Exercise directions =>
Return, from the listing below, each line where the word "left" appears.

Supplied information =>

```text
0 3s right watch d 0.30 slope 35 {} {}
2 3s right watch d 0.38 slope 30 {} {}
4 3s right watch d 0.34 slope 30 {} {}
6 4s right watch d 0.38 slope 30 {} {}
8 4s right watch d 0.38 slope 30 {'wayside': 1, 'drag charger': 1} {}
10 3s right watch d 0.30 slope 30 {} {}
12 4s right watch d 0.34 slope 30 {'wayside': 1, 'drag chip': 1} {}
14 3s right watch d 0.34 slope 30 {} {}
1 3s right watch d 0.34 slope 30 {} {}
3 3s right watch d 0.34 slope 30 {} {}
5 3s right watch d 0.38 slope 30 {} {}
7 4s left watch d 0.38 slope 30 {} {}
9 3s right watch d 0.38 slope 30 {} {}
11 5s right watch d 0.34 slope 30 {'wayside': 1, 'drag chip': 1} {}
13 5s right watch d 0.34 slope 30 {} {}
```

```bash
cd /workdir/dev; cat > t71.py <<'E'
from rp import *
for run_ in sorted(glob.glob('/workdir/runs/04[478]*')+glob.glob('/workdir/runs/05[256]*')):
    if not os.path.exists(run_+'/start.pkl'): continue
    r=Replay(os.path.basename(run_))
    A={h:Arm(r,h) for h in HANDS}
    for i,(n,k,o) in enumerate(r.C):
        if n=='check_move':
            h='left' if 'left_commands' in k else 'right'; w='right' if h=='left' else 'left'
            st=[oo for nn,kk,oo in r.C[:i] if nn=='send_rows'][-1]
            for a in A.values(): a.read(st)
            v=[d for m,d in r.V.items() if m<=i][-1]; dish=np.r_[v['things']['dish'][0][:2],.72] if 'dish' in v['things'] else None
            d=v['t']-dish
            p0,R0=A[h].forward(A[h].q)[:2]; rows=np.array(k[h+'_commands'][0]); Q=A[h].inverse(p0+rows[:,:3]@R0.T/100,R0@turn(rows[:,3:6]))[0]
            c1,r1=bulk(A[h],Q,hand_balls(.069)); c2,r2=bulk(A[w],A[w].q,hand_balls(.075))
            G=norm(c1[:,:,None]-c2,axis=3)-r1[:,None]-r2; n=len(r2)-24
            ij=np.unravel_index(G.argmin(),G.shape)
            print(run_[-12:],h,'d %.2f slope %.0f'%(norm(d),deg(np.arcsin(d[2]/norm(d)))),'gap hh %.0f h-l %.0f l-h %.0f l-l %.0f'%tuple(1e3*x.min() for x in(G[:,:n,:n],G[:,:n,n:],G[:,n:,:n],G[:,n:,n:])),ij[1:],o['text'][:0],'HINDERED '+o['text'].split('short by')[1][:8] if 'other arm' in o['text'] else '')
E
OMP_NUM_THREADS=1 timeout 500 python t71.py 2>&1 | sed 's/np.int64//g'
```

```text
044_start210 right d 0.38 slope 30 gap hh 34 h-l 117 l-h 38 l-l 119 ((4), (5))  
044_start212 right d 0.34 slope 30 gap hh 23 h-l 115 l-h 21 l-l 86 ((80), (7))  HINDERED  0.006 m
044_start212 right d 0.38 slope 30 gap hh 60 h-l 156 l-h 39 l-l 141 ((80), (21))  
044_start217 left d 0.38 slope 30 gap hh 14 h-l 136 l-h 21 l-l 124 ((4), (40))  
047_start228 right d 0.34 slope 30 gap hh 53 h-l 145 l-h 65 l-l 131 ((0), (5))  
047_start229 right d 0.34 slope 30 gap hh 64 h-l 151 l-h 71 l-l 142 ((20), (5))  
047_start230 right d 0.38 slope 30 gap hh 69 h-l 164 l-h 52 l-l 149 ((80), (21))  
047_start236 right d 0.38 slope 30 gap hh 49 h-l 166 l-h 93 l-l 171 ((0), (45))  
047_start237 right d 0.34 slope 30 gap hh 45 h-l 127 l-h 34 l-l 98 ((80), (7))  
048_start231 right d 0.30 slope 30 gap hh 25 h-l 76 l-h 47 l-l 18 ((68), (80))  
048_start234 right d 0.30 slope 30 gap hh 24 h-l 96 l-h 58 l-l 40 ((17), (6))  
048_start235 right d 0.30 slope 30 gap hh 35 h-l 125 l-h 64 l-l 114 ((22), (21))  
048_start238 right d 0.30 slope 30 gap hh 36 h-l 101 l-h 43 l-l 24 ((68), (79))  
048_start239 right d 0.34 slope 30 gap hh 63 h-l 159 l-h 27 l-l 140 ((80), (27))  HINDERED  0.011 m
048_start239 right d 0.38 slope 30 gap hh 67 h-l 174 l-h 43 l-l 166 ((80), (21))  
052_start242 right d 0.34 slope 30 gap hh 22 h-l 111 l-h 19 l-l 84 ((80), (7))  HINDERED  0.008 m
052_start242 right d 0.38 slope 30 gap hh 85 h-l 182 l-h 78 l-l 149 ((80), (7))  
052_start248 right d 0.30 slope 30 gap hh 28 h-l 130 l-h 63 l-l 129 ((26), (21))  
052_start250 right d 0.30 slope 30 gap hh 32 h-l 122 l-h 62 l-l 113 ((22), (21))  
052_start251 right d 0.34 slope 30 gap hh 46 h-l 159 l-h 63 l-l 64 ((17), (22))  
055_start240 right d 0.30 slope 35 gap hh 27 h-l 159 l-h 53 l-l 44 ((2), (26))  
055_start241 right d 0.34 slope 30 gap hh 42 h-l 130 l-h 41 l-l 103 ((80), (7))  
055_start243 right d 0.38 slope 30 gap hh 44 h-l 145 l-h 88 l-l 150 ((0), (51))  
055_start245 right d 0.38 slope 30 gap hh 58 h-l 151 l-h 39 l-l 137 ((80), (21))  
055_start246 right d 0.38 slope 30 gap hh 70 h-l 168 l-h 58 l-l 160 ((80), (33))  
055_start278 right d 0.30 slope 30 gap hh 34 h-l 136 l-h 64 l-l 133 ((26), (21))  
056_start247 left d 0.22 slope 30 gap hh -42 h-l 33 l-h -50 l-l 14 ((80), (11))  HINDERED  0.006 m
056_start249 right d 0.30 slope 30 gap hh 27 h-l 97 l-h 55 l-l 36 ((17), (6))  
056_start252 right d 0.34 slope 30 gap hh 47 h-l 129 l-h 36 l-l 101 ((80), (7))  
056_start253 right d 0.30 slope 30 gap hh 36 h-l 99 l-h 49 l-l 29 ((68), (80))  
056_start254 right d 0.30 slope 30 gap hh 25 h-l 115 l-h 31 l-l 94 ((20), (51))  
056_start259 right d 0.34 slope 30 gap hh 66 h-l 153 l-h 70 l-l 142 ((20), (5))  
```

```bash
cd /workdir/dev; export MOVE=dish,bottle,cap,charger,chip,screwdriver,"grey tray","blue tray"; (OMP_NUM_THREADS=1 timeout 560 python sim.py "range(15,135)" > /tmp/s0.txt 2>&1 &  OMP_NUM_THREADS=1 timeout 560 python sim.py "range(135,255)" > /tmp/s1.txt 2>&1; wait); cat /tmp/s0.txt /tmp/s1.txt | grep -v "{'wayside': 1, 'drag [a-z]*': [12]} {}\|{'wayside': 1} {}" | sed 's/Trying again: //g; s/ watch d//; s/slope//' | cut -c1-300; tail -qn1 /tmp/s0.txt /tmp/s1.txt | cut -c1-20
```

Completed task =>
7 4s left watch d 0.38 slope 30 {} {}
            h='left' if 'left_commands' in k else 'right'; w='right' if h=='left' else 'left'
044_start217 left d 0.38 slope 30 gap hh 14 h-l 136 l-h 21 l-l 124 ((4), (40))  
056_start247 left d 0.22 slope 30 gap hh -42 h-l 33 l-h -50 l-l 14 ((80), (11))  HINDERED  0.006 m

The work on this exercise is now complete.